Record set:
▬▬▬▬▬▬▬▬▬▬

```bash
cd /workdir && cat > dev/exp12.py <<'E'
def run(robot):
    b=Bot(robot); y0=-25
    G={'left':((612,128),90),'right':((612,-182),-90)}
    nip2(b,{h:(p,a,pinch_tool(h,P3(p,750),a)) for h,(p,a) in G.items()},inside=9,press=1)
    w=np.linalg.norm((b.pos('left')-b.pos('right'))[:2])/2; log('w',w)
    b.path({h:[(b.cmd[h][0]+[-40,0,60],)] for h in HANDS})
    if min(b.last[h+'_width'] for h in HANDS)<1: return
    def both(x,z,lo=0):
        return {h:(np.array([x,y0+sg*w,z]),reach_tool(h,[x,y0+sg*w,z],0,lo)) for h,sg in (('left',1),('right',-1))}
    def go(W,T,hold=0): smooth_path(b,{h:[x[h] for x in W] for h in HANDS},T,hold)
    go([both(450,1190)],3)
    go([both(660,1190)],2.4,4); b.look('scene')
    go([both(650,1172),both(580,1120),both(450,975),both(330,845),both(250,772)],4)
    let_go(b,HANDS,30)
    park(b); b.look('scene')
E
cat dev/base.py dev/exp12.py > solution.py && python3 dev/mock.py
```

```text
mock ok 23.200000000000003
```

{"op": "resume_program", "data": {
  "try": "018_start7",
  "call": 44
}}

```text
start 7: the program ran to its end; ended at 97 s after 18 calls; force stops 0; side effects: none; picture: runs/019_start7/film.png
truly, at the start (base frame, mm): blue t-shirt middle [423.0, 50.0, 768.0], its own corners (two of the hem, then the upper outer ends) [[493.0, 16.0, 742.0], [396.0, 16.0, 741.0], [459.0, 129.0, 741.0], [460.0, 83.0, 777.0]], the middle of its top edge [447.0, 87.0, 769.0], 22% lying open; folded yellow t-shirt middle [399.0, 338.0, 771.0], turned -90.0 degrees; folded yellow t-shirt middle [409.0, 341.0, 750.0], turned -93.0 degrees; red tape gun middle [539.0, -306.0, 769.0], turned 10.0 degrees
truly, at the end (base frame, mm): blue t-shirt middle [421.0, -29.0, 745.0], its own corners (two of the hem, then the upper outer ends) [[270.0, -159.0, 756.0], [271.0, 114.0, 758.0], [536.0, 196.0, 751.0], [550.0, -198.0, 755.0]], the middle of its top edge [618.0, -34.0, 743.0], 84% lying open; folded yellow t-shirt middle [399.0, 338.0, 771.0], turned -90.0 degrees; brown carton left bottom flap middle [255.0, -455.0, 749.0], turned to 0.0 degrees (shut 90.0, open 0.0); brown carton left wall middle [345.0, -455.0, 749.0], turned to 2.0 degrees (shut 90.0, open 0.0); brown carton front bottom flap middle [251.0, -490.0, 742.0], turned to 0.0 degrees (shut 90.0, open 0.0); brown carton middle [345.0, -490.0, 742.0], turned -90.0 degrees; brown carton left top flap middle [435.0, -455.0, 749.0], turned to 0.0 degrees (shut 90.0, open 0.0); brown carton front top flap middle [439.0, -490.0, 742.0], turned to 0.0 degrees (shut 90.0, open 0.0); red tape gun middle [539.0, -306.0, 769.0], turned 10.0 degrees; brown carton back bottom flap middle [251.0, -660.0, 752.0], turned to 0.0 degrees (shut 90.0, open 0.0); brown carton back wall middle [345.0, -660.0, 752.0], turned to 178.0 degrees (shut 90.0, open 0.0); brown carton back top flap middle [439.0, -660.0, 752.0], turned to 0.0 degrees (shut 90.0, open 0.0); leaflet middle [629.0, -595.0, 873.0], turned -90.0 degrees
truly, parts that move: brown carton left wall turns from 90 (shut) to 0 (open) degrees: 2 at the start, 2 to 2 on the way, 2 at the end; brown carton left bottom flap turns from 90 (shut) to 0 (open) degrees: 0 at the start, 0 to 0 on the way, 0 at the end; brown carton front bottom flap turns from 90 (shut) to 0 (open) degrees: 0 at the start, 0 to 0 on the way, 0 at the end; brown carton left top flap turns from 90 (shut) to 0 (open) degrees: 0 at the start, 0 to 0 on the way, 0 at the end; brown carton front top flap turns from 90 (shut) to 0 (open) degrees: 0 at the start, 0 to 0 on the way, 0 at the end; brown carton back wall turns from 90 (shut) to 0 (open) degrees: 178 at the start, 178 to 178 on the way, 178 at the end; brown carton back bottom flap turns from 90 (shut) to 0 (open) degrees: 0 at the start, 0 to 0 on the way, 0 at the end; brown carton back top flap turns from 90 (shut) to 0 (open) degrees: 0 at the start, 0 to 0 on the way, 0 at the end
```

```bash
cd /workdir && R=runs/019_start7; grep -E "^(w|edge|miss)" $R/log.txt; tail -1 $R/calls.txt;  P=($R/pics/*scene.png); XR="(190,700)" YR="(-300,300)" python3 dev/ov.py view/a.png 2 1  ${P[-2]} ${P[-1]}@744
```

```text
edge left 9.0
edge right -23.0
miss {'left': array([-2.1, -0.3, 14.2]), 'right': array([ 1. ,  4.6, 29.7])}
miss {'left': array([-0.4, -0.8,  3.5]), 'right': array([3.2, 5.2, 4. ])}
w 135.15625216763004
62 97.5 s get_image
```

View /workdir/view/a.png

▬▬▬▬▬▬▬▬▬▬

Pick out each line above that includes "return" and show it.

    if min(b.last[h+'_width'] for h in HANDS)<1: return
        return {h:(np.array([x,y0+sg*w,z]),reach_tool(h,[x,y0+sg*w,z],0,lo)) for h,sg in (('left',1),('right',-1))}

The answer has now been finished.